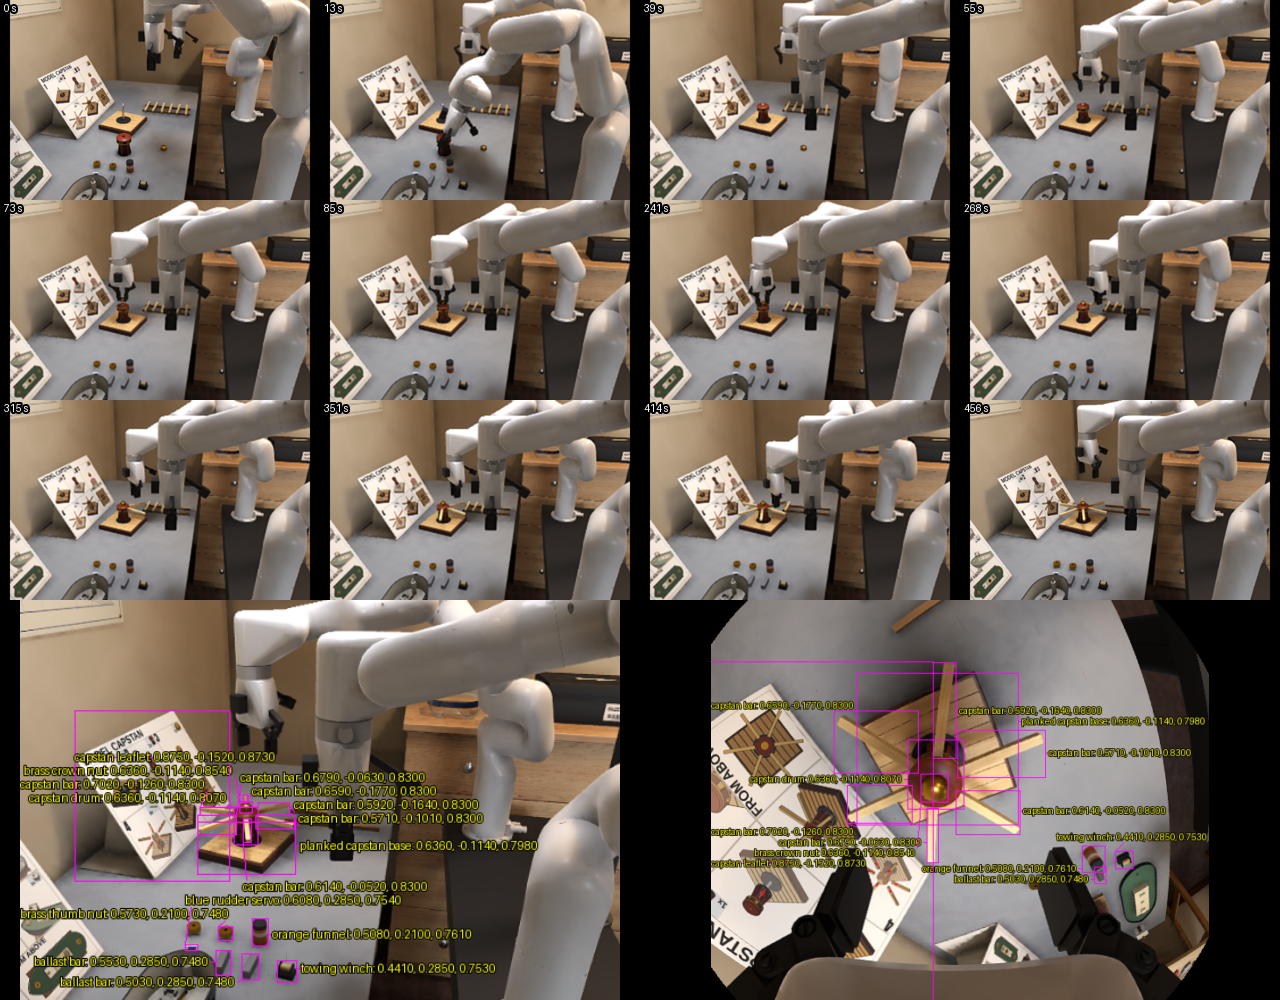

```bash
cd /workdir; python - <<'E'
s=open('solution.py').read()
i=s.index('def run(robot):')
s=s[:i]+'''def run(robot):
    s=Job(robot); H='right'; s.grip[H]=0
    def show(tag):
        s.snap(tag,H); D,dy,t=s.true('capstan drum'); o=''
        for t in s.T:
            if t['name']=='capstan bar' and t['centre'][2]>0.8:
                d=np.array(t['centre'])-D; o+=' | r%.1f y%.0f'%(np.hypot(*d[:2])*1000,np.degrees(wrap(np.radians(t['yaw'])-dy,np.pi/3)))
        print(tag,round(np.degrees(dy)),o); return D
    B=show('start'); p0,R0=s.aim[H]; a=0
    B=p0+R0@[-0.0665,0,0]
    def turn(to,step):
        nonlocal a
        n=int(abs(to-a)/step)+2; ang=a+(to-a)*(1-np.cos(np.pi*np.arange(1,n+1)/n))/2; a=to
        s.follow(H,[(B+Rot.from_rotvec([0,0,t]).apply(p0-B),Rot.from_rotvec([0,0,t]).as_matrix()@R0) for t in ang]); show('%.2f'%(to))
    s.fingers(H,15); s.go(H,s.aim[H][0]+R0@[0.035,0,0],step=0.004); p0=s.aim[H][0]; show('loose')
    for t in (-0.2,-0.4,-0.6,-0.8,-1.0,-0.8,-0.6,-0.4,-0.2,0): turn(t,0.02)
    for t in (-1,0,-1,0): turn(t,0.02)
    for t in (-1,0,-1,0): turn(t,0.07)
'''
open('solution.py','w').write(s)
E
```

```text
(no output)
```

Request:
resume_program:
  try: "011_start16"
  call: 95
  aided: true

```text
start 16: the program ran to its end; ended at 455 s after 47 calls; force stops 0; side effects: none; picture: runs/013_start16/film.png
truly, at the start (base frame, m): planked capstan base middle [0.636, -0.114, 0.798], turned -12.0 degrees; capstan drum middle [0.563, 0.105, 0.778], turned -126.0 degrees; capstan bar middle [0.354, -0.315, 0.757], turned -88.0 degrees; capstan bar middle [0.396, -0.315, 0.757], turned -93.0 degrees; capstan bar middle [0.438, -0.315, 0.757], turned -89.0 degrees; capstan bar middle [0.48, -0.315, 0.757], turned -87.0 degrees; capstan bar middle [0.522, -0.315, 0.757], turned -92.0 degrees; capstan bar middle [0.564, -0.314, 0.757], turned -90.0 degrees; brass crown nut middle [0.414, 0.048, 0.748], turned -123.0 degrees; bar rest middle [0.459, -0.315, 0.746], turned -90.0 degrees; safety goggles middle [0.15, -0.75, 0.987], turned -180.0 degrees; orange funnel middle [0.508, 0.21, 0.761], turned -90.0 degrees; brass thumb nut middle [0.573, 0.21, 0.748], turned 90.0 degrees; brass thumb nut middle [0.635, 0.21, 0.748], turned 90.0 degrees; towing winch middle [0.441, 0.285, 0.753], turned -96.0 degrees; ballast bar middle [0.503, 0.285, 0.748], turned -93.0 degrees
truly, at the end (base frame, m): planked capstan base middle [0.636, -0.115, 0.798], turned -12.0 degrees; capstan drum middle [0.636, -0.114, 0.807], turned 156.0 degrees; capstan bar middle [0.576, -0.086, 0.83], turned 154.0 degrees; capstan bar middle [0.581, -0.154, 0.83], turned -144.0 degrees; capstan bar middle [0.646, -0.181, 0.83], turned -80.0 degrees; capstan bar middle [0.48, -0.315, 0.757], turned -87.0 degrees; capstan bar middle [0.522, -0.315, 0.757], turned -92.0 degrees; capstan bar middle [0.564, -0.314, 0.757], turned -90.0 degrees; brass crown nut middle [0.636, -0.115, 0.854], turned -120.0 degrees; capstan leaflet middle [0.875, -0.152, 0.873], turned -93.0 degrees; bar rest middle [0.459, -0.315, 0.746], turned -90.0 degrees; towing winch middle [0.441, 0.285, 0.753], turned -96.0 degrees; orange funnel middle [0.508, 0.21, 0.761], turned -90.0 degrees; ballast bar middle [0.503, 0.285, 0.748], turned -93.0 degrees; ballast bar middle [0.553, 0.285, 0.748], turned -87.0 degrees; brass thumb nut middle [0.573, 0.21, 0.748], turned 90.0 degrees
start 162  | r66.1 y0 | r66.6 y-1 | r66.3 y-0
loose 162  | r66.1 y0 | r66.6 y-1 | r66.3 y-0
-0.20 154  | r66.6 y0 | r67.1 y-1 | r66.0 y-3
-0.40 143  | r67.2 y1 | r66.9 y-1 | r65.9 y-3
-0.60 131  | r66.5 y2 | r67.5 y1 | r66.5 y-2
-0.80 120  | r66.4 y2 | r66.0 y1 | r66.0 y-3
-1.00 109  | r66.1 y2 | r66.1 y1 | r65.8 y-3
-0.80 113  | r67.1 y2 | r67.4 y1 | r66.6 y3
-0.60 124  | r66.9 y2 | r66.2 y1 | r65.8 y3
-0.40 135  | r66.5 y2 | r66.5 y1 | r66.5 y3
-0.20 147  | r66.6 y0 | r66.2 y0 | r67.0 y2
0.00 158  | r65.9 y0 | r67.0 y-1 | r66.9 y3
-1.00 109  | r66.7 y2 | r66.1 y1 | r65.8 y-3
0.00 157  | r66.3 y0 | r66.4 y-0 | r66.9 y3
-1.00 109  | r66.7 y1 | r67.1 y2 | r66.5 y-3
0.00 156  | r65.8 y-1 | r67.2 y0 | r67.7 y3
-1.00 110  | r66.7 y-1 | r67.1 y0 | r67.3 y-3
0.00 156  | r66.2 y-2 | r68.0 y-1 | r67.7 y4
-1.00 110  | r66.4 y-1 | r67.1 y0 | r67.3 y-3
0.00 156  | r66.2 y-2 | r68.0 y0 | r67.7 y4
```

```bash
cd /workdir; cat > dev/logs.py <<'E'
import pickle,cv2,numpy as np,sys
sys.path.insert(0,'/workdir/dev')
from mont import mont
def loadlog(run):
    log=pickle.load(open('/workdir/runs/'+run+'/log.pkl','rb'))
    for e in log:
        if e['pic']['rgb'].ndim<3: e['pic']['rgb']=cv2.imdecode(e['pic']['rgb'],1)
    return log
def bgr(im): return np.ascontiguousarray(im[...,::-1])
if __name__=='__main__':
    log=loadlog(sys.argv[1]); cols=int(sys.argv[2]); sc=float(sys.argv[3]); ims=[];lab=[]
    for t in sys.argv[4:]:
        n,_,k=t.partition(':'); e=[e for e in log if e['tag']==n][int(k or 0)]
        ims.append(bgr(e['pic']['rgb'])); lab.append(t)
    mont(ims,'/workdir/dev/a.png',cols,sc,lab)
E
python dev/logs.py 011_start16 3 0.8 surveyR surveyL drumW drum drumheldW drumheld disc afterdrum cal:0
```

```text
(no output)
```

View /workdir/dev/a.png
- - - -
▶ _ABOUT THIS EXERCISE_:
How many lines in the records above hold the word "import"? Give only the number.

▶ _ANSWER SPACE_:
2